Not far away, the so-called witch soothed her little darling away, "Hush, my little girl, don't you cry. I am here to hold you through this difficult time."
―――
Two beautiful sisters. One cold-blooded sister lived solely to exact retribution for the loss of her mother, whereas the other sister had a strong motivation to fulfill her mother's unfulfilled wish.

Zong Mayleen, or Ice Maiden, as everyone referred to her. She remained committed to her own enigma. Nobody knew who or where she came from, but it was important for everyone to understand that she had been to hell and back. Her attractive smirk, however, gave away the fact that she was a fearsome tycoon up here and buddies with the boss down there.

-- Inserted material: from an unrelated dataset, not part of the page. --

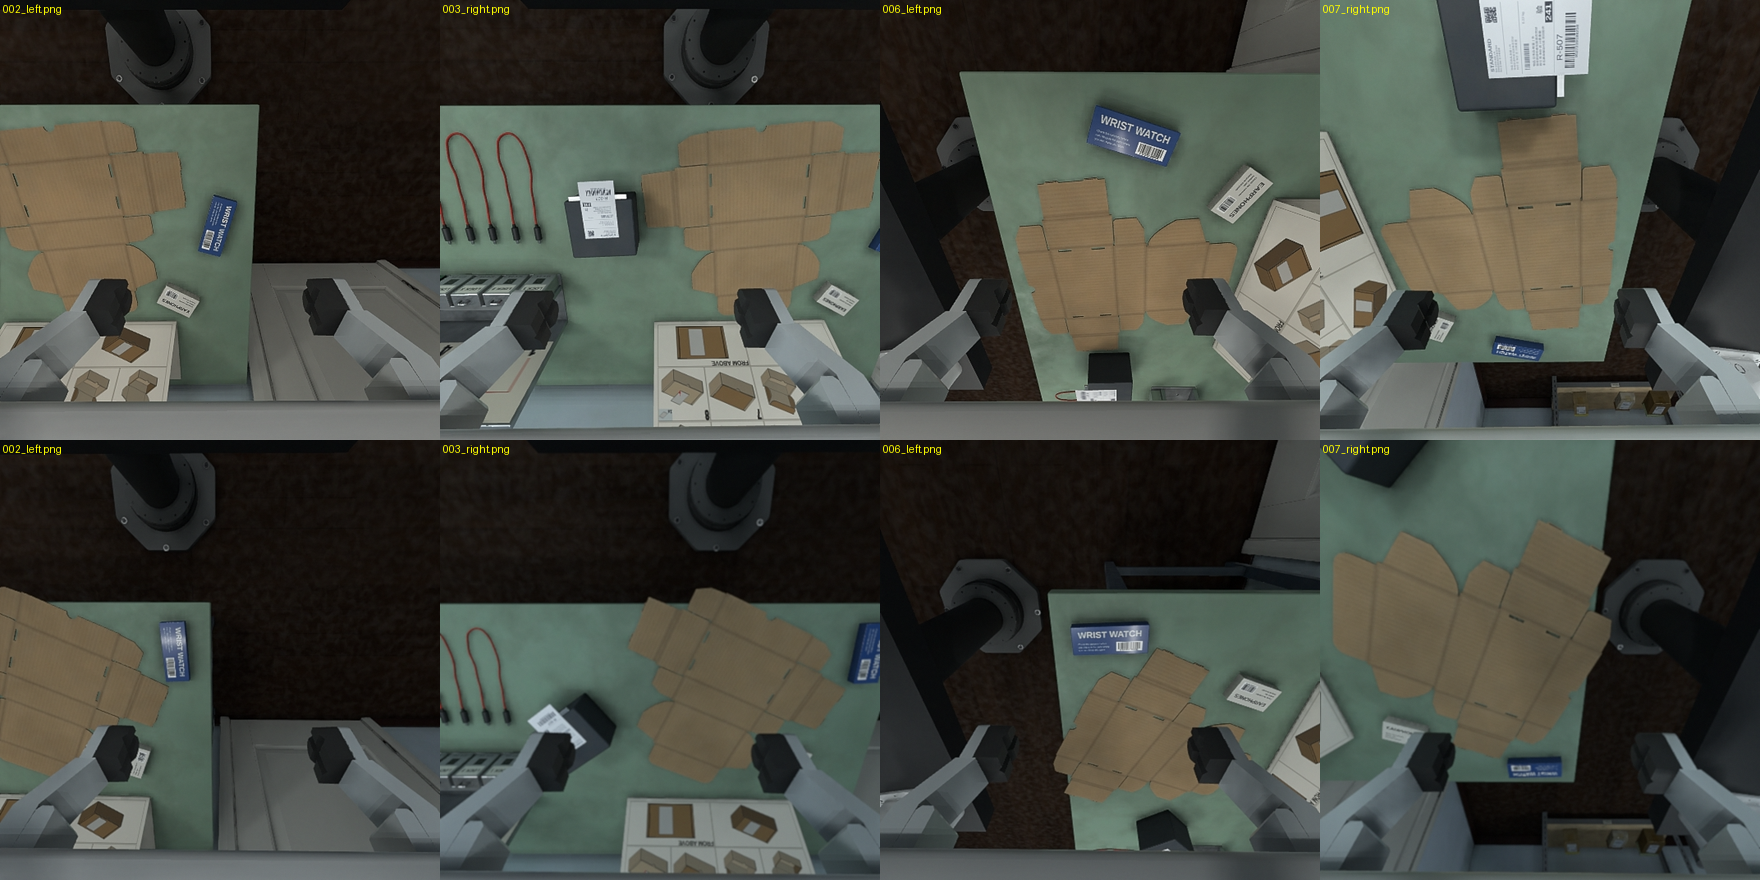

Zong Amore was Mayleen's younger sister, a beautiful piece of broken pottery. She had spent most of her teens in the Mental Facility. Wondering in the midst of life and death, between letting go and holding on to her deepest pain.

Are these two sisters prepared for the most torn way to explore the deepest and cruel desire of the heart? Or perhaps the illusion was not worth the pain?


――――――
[PREVIEW]
――――――
"You are very interesting, Miss Zong." A fine strand of his straight hair fell close to his nose, messing up the perfect comb back, making him look irresistible.

Mayleen's smug facial expression looked at him like a curious fox and walked towards him. Mr. President sat there unmoving, like a king waiting for his minions to serve him.

Those delicate hands caressed his chin, who had no time to react but looked up at those caramel eyes that he hated so much because it gave the illusion that she was born without a heart.

A sensual smile danced on Mayleen's face as she continued to contour the man's chin. "I can almost feel Mr. President likes the touch of this madwoman" She whispered in his ear, her sweet breath crashed with his manly neck.

The lingering scent that took place in his body left as nimble as it came.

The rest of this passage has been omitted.